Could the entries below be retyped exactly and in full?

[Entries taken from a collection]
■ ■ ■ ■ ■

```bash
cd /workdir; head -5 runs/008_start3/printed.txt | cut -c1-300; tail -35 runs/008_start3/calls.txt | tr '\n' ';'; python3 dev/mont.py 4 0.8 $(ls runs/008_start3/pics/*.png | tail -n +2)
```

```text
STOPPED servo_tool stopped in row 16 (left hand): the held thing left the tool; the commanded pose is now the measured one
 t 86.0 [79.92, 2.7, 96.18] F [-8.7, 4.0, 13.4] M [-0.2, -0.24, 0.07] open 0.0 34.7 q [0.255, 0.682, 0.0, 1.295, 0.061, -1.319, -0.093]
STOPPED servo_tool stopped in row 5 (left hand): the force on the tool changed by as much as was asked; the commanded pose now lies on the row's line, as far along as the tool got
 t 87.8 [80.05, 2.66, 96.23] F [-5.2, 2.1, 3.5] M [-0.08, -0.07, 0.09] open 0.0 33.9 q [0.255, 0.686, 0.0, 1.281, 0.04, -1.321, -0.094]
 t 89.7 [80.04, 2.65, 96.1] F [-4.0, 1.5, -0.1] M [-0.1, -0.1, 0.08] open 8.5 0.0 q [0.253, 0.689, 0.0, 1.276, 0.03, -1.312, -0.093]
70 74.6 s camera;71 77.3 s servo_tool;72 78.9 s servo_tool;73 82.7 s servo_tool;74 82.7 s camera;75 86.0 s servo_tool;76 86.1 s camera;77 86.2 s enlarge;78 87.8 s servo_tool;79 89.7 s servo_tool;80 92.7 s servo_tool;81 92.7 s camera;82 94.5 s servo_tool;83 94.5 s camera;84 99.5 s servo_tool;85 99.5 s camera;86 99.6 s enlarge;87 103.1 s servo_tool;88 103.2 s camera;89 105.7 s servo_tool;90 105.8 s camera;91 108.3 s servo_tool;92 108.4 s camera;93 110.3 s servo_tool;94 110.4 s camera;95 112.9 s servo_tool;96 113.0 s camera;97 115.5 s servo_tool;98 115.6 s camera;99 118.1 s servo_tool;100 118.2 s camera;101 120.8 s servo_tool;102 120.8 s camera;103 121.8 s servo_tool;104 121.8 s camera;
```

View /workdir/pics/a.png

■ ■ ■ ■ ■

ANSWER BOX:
```bash
cd /workdir; head -5 runs/008_start3/printed.txt | cut -c1-300; tail -35 runs/008_start3/calls.txt | tr '\n' ';'; python3 dev/mont.py 4 0.8 $(ls runs/008_start3/pics/*.png | tail -n +2)
```

```text
STOPPED servo_tool stopped in row 16 (left hand): the held thing left the tool; the commanded pose is now the measured one
 t 86.0 [79.92, 2.7, 96.18] F [-8.7, 4.0, 13.4] M [-0.2, -0.24, 0.07] open 0.0 34.7 q [0.255, 0.682, 0.0, 1.295, 0.061, -1.319, -0.093]
STOPPED servo_tool stopped in row 5 (left hand): the force on the tool changed by as much as was asked; the commanded pose now lies on the row's line, as far along as the tool got
 t 87.8 [80.05, 2.66, 96.23] F [-5.2, 2.1, 3.5] M [-0.08, -0.07, 0.09] open 0.0 33.9 q [0.255, 0.686, 0.0, 1.281, 0.04, -1.321, -0.094]
 t 89.7 [80.04, 2.65, 96.1] F [-4.0, 1.5, -0.1] M [-0.1, -0.1, 0.08] open 8.5 0.0 q [0.253, 0.689, 0.0, 1.276, 0.03, -1.312, -0.093]
70 74.6 s camera;71 77.3 s servo_tool;72 78.9 s servo_tool;73 82.7 s servo_tool;74 82.7 s camera;75 86.0 s servo_tool;76 86.1 s camera;77 86.2 s enlarge;78 87.8 s servo_tool;79 89.7 s servo_tool;80 92.7 s servo_tool;81 92.7 s camera;82 94.5 s servo_tool;83 94.5 s camera;84 99.5 s servo_tool;85 99.5 s camera;86 99.6 s enlarge;87 103.1 s servo_tool;88 103.2 s camera;89 105.7 s servo_tool;90 105.8 s camera;91 108.3 s servo_tool;92 108.4 s camera;93 110.3 s servo_tool;94 110.4 s camera;95 112.9 s servo_tool;96 113.0 s camera;97 115.5 s servo_tool;98 115.6 s camera;99 118.1 s servo_tool;100 118.2 s camera;101 120.8 s servo_tool;102 120.8 s camera;103 121.8 s servo_tool;104 121.8 s camera;
```

View /workdir/pics/a.png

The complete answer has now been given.